In April 2012 I wrote an essay called "Did Cesar Millan Have to Hang the Husky?" that has received more than 58,000 hits and has generated 159 comments to date. My essay began: Because of what I do, I'm always getting emails about the latest information on animal cognition and animal emotions and also on animal abuse. I usually receive reports or videos of abuse in research laboratories, zoos, circuses, and rodeos or on factory farms but from time to time people ask me questions about dog training. Last year I received a video showing Cesar Millan (aka the "dog whisperer") hanging a husky who was ill behaved. This treatment of a sentient being named Shadow sickened me and I soon discovered that many others also were horrified by this so-called "training" session. (For further discussion please see Psychology Today writer Mark Derr's essay called Pack of Lies.)
I also wrote, "Indeed, Shadow was put in his place [by being strung up] and this degree of trauma likely will have a long term effect as does any other abuse to which an individual is exposed, intentional (as in this case) or unintentional. We know that dogs and other animals suffer from long-term depression and PTSD after being traumatized and training techniques that cause trauma shouldn't be sanctioned and should be strongly opposed."
So, how did this sort of abusive treatment affect Shadow? As predicted, and as no surprise, Shadow was severely traumatized. Just today someone sent me a note called "A Cesar Millan Story" from the woman who first adopted Shadow and who able to get him back after he was strung up and put in his place by Mr. Millan. After being strung up Shadow bit the woman with whom he was then living when she was punishing him for getting into her vegetable garden.
Shadow's original rescuer writes, "I found out that the scene where he bites Cesar they had been working him up for an hour before they got that clip, turns out it is all about the show and not the dog. They deliberately bait the dogs to get them to react. We did contact the producers and I think they persuaded the woman to give Shadow back to the rescue, as she was determined to not give him back to us, she even refused to talk to the lady that runs the malamute rescue."
Fortunately, Shadow has recovered from his abusive treatment.
Quick-fix training techniques based on severe intimidation and various forms of psychological and physical abuse need to be removed from training protocols and our objections to these methods need to be louder than mere whispers behind closed doors. Shadow's saga, his very sad story, forces us to think about who we are, who they (other animals) are, and how we must treat them.

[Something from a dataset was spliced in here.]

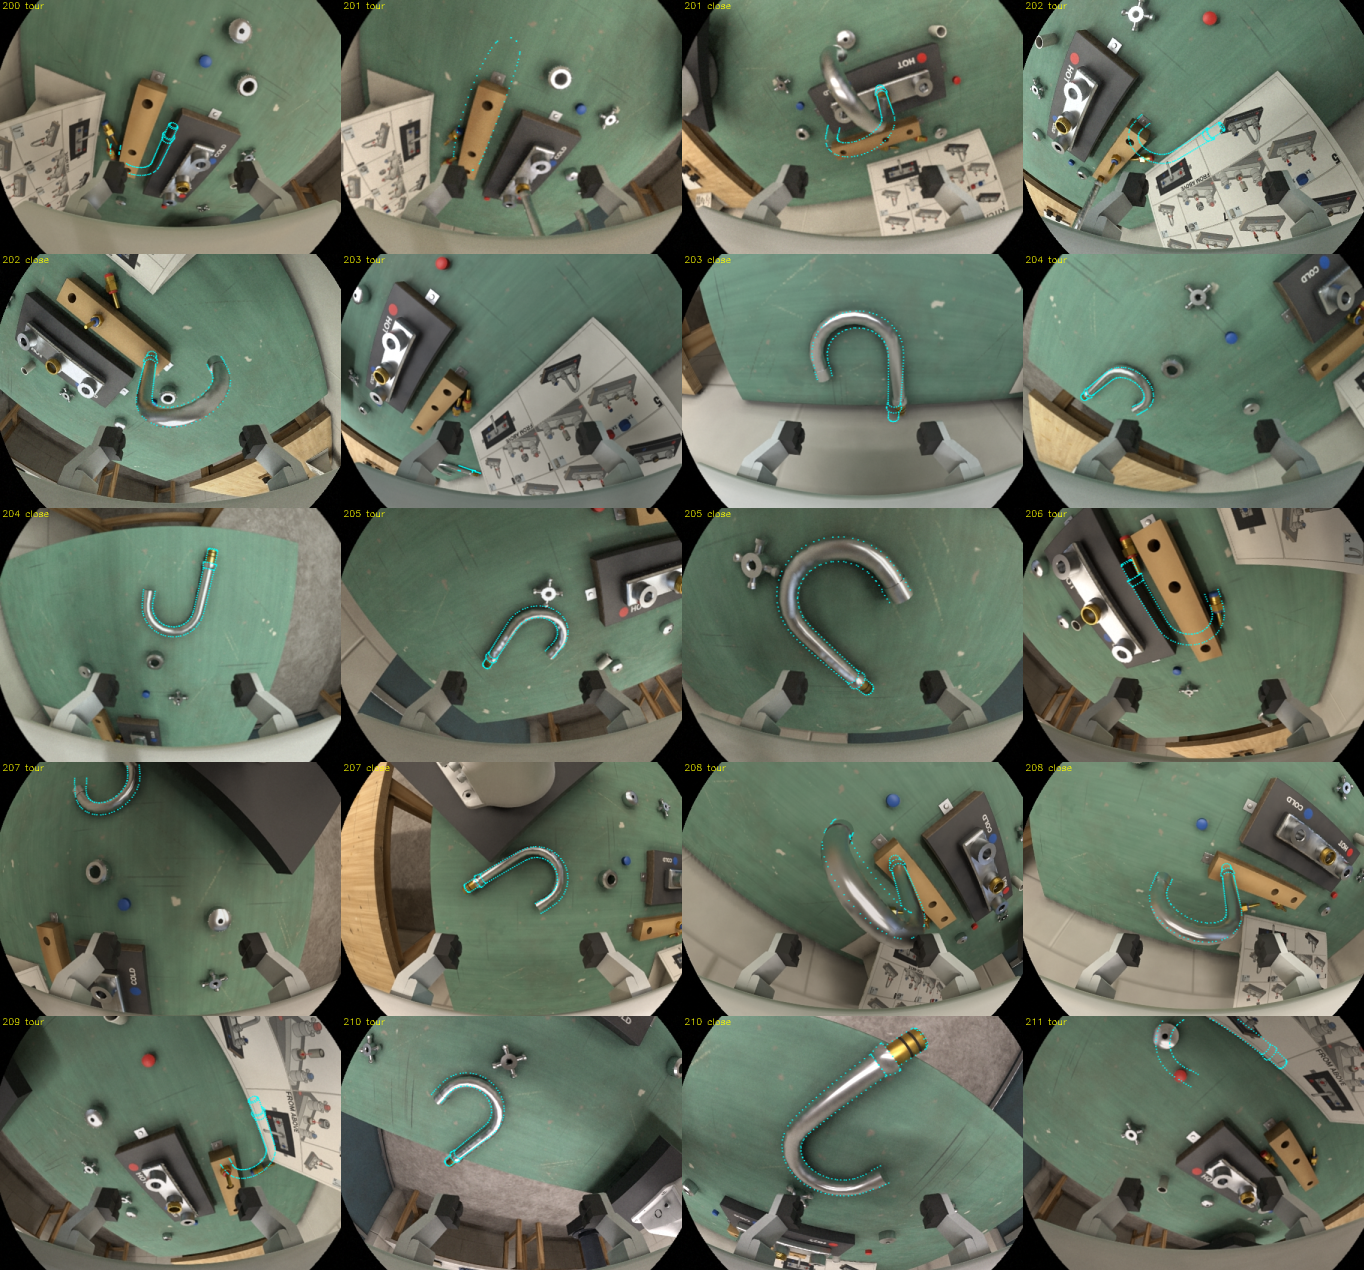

Dogs expect us to treat them with dignity and respect, and when they become challenging and try our patience, we must never ever forget that they are sentient beings who thoroughly depend on our goodwill. It's a dirty double-cross to intentionally abuse them and commit them to a life of fear. It's a betrayal of their trust that we will always have their best interests in mind. It also demeans us.
The hearts of our companion animals, like our own hearts, are fragile, so we must be gentle with them. Let's openly and graciously thank them for who they are, for their unfiltered love, and embrace their lessons in passion, compassion, empathy, devotion, respect, and love. Surely, we will never have any regrets by doing so, and much pure joy will come our way as we clear the path for deep and rich reciprocal relationships based on immutable trust with our companions and all other beings. Elliot Katz, founder of In Defense of Animals, suggests we drop the word "training" and start using the word "teaching." Training often becomes synonymous with "breaking." Training should not mean breaking their fragile hearts. Shadow is a very lucky dog.